Modeling and measurement of evaporation in moisture-retaining soil covers

Abstract

Soil covers are widely used in mine waste and landfill applications to protect the environment. For an effective soil cover, the infiltration and oxygen barrier must have a low hydraulic conductivity and also maintain a high degree of saturation. Soil water evaporation significantly affects water content, and as a result the degree of saturation of the soil. Therefore, knowledge of the rate of evaporation at the soil–atmosphere interface is required to estimate the water content of candidate cover soils. Clayey soil is commonly used, either separately as a single cover or in various combinations with other soils as a layered cover system. In this study, water flow through a single clayey till cover and a layered soil cover were modeled using a coupled liquid flow, vapor diffusion and heat transfer finite-element model (SoilCover).
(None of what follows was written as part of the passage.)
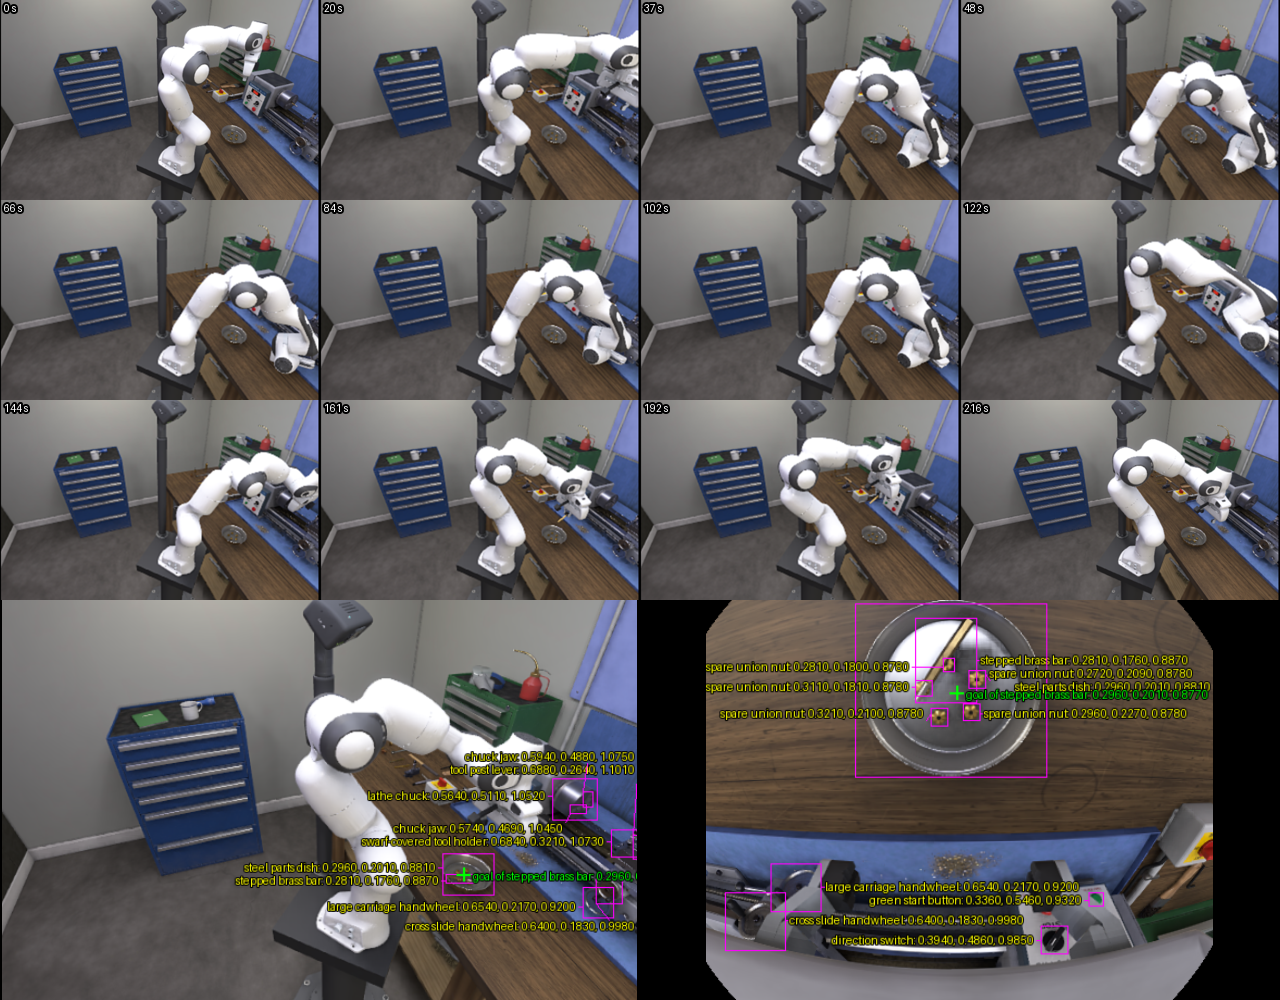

The layered soil cover studied was a typical mine-waste soil cover intended to control oxygen diffusion and infiltration in a temperate climate and consisted of three layers: coarse sand and fine sand as upper and lower capillary barriers, respectively, and clayey till as an infiltration and oxygen barrier. The water level was located at the bottom of the cover. Evaporation and drainage predicted by the model reasonably agreed with experimental results and showed that the clayey till would be an effective oxygen barrier in sulfide-bearing mine waste covers, for which a very low oxygen flux is desired in order to achieve environmental protection. The results emphasize the need to have evaporation and drainage barriers above and below clay barriers designed to retain moisture. Further analysis using SoilCover showed that coarse sand would perform better than either fine sand or silt as a protective top layer over a clayey till barrier.